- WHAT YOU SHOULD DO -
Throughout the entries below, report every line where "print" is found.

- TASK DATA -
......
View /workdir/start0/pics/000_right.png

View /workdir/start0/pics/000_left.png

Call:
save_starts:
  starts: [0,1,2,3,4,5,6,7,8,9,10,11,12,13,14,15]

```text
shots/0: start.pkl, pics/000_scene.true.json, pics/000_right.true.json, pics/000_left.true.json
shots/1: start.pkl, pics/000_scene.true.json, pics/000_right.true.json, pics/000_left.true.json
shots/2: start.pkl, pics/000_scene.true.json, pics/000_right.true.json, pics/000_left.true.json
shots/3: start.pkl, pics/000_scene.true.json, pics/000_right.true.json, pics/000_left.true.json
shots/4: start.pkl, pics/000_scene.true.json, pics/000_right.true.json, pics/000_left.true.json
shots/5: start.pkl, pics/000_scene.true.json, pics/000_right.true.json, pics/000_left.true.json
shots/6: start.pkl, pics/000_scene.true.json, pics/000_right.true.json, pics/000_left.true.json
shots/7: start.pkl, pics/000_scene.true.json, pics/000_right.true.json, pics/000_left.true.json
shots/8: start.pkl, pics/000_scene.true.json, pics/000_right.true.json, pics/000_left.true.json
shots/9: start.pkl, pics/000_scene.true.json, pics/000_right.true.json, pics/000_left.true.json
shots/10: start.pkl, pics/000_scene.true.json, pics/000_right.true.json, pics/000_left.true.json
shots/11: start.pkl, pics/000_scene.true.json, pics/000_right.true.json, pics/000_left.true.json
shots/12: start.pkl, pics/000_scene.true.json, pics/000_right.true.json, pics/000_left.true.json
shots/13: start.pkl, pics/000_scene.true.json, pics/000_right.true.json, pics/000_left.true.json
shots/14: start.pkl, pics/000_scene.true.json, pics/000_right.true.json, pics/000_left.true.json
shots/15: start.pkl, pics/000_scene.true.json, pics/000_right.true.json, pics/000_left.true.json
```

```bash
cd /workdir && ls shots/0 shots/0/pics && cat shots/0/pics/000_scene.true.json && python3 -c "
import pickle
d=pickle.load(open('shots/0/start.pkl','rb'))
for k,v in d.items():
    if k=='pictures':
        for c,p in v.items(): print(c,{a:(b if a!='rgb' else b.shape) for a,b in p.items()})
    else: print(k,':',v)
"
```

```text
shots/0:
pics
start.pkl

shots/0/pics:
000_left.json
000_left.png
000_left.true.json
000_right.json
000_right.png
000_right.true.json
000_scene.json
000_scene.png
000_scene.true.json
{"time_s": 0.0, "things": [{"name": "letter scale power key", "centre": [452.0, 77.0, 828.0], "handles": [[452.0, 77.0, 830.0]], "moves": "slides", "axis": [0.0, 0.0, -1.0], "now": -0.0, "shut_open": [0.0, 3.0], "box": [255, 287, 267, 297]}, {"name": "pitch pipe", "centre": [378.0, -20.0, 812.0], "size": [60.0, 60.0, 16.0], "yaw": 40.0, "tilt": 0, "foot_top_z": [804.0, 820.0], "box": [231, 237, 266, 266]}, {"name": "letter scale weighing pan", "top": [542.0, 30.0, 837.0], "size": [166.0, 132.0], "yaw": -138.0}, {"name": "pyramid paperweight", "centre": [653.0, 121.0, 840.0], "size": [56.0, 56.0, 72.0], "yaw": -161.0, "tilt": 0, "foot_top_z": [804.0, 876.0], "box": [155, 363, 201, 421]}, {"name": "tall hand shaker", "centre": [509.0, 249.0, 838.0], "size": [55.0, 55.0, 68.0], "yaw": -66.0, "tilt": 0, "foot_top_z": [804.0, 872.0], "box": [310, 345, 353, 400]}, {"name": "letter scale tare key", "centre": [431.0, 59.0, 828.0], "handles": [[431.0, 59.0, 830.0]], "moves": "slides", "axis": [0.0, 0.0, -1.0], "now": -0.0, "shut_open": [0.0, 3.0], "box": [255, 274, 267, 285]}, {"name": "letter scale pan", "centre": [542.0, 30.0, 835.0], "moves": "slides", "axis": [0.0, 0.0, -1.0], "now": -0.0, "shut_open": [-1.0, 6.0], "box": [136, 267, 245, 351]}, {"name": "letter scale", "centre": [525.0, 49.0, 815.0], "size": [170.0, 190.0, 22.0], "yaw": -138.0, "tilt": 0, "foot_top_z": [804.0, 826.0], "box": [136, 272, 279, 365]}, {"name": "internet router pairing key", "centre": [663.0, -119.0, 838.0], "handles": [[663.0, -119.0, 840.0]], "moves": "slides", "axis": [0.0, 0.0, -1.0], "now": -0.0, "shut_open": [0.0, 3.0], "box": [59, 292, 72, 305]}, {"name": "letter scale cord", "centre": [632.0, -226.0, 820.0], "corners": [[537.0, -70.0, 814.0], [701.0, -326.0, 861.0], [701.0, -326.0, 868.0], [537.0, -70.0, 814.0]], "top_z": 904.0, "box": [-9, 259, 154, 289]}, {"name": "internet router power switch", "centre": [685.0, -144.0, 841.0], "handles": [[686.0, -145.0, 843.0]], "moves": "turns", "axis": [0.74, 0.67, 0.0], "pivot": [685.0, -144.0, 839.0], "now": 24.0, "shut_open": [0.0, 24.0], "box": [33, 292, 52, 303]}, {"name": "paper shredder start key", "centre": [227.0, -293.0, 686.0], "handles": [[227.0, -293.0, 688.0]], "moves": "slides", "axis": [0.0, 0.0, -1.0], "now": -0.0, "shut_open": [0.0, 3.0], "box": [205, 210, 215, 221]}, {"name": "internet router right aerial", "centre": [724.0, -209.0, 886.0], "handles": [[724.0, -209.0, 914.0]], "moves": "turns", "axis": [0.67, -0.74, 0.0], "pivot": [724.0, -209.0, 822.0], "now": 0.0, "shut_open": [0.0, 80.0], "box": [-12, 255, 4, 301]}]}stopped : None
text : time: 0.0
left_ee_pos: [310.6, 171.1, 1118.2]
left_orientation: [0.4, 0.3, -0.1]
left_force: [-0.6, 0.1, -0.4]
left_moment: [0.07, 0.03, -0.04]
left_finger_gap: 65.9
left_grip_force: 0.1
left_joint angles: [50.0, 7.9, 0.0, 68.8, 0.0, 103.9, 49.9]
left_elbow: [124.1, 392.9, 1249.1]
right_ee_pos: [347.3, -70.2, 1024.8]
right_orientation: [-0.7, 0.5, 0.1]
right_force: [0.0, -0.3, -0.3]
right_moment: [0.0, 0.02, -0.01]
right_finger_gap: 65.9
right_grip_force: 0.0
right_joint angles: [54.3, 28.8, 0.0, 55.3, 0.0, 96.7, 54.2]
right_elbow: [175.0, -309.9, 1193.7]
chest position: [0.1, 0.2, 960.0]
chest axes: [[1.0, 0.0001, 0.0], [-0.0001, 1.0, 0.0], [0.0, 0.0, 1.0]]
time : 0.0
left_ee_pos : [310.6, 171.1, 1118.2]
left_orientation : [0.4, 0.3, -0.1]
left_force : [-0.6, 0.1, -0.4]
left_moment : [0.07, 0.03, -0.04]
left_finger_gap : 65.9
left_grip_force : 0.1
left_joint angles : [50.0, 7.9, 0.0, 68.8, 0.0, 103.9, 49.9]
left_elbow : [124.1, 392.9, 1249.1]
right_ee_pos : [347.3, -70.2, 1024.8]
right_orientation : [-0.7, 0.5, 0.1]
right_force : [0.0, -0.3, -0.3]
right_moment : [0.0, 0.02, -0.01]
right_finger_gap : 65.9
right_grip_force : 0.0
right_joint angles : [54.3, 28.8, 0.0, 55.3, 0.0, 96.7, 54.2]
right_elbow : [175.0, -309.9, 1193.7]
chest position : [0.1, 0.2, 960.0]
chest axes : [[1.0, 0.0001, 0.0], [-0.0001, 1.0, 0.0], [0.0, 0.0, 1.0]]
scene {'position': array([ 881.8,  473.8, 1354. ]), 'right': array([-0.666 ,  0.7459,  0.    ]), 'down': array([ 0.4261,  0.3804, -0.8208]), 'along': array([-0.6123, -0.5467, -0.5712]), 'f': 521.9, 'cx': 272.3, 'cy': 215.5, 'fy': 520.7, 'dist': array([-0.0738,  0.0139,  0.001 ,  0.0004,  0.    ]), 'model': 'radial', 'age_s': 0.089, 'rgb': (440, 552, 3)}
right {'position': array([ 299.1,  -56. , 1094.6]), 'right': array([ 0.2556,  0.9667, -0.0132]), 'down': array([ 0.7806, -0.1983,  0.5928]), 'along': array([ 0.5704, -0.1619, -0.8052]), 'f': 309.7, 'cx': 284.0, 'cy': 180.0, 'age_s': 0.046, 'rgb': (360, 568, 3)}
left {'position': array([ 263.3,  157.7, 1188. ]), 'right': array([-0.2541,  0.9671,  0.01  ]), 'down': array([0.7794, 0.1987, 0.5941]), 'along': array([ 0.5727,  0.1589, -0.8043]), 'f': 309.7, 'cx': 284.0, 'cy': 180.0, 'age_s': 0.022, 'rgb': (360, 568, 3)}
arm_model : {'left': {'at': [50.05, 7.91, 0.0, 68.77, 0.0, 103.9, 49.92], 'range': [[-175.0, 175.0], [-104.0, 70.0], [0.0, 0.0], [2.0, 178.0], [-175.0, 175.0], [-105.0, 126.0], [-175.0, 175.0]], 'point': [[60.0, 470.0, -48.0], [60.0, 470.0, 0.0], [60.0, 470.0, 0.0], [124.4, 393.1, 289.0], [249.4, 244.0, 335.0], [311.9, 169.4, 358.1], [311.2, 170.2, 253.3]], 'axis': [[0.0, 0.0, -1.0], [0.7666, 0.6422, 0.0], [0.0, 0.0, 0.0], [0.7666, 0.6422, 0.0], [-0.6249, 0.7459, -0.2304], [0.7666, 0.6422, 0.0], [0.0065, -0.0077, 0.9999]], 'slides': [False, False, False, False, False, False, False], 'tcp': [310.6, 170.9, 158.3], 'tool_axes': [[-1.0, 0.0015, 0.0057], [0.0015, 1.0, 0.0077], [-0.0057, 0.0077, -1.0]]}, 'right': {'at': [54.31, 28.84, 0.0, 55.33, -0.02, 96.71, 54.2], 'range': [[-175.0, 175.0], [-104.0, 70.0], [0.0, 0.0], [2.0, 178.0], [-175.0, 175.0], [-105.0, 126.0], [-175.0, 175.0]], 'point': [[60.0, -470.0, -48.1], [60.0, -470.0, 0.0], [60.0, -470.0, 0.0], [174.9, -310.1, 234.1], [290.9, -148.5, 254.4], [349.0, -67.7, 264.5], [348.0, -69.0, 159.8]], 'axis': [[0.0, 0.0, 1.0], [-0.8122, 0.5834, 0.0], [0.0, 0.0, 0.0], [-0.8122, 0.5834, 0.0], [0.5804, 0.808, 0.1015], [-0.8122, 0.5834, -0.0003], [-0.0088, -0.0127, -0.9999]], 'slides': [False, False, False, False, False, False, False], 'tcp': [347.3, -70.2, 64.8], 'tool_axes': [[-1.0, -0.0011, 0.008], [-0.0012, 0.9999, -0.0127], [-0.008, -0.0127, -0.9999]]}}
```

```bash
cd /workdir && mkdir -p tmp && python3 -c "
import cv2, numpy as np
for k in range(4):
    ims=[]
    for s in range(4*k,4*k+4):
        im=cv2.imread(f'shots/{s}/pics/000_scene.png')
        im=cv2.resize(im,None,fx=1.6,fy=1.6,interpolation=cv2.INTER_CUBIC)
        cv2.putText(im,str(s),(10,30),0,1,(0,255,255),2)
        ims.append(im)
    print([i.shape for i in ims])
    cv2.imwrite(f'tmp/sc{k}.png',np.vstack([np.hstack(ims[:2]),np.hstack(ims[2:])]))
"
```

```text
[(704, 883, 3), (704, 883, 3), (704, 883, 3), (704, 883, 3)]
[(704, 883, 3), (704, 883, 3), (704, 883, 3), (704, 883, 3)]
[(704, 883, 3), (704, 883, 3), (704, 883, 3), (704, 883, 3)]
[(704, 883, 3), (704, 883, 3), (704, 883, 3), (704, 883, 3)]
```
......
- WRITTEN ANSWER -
        for c,p in v.items(): print(c,{a:(b if a!='rgb' else b.shape) for a,b in p.items()})
    else: print(k,':',v)
    print([i.shape for i in ims])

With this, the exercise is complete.